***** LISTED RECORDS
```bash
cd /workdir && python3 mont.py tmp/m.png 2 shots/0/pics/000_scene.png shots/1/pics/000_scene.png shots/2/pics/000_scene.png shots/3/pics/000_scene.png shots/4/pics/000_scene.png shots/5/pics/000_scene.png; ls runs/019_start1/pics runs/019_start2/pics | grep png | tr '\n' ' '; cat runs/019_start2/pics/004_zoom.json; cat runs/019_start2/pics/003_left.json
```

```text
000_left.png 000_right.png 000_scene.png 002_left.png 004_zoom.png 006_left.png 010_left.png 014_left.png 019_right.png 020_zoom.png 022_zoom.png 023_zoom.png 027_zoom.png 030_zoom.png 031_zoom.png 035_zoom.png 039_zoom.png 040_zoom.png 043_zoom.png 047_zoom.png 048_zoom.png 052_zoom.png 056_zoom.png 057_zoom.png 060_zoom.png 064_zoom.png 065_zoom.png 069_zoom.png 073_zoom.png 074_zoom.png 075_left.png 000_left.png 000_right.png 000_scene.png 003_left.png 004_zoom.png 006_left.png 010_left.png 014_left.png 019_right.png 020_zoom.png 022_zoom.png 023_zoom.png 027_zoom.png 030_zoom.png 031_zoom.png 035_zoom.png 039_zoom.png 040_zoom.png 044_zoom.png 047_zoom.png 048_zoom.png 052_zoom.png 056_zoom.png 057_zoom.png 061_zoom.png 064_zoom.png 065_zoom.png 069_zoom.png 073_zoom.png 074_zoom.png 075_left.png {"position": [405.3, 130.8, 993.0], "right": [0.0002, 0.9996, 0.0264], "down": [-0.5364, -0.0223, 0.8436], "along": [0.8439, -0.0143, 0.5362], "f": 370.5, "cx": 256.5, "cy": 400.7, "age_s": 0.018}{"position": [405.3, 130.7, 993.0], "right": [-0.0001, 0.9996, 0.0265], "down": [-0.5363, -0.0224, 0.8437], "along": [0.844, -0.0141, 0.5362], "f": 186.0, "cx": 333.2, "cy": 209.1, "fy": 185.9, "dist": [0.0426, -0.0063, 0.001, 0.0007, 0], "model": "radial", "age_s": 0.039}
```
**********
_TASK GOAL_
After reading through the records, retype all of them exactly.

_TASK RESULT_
```bash
cd /workdir && python3 mont.py tmp/m.png 2 shots/0/pics/000_scene.png shots/1/pics/000_scene.png shots/2/pics/000_scene.png shots/3/pics/000_scene.png shots/4/pics/000_scene.png shots/5/pics/000_scene.png; ls runs/019_start1/pics runs/019_start2/pics | grep png | tr '\n' ' '; cat runs/019_start2/pics/004_zoom.json; cat runs/019_start2/pics/003_left.json
```

```text
000_left.png 000_right.png 000_scene.png 002_left.png 004_zoom.png 006_left.png 010_left.png 014_left.png 019_right.png 020_zoom.png 022_zoom.png 023_zoom.png 027_zoom.png 030_zoom.png 031_zoom.png 035_zoom.png 039_zoom.png 040_zoom.png 043_zoom.png 047_zoom.png 048_zoom.png 052_zoom.png 056_zoom.png 057_zoom.png 060_zoom.png 064_zoom.png 065_zoom.png 069_zoom.png 073_zoom.png 074_zoom.png 075_left.png 000_left.png 000_right.png 000_scene.png 003_left.png 004_zoom.png 006_left.png 010_left.png 014_left.png 019_right.png 020_zoom.png 022_zoom.png 023_zoom.png 027_zoom.png 030_zoom.png 031_zoom.png 035_zoom.png 039_zoom.png 040_zoom.png 044_zoom.png 047_zoom.png 048_zoom.png 052_zoom.png 056_zoom.png 057_zoom.png 061_zoom.png 064_zoom.png 065_zoom.png 069_zoom.png 073_zoom.png 074_zoom.png 075_left.png {"position": [405.3, 130.8, 993.0], "right": [0.0002, 0.9996, 0.0264], "down": [-0.5364, -0.0223, 0.8436], "along": [0.8439, -0.0143, 0.5362], "f": 370.5, "cx": 256.5, "cy": 400.7, "age_s": 0.018}{"position": [405.3, 130.7, 993.0], "right": [-0.0001, 0.9996, 0.0265], "down": [-0.5363, -0.0224, 0.8437], "along": [0.844, -0.0141, 0.5362], "f": 186.0, "cx": 333.2, "cy": 209.1, "fy": 185.9, "dist": [0.0426, -0.0063, 0.001, 0.0007, 0], "model": "radial", "age_s": 0.039}
```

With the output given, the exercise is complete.